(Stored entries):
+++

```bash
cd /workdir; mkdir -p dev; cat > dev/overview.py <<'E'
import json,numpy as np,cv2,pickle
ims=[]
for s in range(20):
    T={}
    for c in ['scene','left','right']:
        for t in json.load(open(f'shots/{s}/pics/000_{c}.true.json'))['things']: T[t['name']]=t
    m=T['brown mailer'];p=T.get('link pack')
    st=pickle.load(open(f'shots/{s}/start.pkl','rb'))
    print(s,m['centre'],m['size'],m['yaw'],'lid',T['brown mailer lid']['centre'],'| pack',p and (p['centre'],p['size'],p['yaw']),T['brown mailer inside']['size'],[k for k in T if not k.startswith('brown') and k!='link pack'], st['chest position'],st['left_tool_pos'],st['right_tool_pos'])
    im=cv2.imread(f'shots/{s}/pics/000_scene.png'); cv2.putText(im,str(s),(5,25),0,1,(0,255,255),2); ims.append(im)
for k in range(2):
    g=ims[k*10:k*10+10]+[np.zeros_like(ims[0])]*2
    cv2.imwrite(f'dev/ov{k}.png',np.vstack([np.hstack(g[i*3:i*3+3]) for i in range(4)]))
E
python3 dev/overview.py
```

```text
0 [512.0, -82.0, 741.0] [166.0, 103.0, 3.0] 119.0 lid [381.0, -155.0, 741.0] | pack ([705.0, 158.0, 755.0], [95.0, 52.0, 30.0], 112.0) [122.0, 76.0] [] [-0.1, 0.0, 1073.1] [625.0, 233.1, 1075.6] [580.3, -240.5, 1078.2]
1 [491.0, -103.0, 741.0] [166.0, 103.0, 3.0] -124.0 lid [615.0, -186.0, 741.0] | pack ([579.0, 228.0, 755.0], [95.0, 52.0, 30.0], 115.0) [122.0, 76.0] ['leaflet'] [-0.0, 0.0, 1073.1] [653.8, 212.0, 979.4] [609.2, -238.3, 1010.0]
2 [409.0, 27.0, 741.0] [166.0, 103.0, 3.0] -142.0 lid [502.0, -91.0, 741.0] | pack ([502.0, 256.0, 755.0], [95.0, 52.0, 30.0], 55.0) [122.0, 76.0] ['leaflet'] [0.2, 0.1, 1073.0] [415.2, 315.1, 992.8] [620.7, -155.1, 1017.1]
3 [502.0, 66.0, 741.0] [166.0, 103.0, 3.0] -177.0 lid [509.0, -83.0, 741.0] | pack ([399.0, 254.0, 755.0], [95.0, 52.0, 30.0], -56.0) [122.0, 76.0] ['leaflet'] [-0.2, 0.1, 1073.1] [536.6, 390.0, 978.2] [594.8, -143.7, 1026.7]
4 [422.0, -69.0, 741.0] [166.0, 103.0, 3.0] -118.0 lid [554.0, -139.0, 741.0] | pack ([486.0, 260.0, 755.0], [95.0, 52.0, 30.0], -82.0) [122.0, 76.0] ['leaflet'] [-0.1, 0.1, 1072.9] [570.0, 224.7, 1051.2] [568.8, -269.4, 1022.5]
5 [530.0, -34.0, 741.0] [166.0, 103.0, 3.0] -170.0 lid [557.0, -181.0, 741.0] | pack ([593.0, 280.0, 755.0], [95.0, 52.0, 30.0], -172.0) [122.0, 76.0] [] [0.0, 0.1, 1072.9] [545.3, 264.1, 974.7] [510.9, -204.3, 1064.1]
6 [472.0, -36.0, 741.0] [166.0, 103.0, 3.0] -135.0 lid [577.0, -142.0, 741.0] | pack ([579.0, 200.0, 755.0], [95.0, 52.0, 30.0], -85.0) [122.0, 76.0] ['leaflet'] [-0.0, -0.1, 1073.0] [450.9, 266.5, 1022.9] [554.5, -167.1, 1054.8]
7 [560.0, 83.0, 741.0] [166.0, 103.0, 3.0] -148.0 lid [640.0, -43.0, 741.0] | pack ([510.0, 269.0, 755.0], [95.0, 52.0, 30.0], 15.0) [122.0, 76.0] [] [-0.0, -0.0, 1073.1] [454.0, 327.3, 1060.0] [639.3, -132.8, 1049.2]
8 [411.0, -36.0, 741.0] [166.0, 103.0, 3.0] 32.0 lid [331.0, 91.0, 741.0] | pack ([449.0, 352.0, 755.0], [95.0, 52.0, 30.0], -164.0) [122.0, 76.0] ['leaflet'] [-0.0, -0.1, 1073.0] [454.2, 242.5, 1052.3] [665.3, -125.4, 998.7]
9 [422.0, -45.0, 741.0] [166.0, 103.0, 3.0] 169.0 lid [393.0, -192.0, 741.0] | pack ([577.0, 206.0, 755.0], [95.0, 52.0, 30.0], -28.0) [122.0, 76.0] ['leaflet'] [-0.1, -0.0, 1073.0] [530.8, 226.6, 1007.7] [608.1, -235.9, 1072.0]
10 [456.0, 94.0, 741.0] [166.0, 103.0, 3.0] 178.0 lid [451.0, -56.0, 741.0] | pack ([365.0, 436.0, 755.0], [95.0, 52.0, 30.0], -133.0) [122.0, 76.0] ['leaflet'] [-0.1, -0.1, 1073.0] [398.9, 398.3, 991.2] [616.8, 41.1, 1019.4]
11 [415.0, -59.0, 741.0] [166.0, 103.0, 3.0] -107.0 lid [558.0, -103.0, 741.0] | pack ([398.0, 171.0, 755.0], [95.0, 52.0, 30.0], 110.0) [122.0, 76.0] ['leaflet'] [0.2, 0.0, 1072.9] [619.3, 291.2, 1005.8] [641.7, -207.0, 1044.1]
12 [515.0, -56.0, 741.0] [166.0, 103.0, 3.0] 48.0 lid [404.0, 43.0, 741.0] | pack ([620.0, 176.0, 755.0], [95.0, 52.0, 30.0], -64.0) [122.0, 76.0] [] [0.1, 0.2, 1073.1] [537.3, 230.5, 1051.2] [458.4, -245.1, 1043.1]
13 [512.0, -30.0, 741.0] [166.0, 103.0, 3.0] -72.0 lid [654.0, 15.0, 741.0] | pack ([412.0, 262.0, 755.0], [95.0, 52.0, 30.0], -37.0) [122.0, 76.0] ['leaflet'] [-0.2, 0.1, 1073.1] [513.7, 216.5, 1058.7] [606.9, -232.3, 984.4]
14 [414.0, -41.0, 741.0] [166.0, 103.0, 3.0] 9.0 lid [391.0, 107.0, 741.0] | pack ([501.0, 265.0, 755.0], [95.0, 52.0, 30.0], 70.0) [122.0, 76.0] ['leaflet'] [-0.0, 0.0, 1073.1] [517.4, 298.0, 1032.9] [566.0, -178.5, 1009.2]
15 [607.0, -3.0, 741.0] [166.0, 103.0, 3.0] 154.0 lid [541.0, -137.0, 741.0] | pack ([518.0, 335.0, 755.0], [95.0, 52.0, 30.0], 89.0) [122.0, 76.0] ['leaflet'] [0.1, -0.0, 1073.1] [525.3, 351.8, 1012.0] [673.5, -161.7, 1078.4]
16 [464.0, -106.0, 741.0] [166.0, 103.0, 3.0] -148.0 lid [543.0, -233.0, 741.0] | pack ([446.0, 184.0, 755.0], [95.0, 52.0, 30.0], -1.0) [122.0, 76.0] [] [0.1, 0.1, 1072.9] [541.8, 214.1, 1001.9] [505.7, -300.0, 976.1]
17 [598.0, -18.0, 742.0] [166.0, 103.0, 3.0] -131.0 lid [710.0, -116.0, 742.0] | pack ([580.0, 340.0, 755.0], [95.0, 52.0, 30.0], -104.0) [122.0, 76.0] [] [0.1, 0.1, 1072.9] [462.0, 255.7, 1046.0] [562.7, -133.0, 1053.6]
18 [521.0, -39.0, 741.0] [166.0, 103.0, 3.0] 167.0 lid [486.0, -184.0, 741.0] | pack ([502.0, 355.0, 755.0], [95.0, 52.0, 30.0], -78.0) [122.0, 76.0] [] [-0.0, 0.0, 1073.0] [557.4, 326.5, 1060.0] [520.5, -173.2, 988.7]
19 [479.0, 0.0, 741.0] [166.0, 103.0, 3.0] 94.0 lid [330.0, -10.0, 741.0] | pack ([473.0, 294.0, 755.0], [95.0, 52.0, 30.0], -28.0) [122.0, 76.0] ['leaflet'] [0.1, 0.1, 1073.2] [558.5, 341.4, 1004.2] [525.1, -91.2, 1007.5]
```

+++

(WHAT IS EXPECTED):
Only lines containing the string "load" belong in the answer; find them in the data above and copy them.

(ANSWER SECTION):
        for t in json.load(open(f'shots/{s}/pics/000_{c}.true.json'))['things']: T[t['name']]=t
    st=pickle.load(open(f'shots/{s}/start.pkl','rb'))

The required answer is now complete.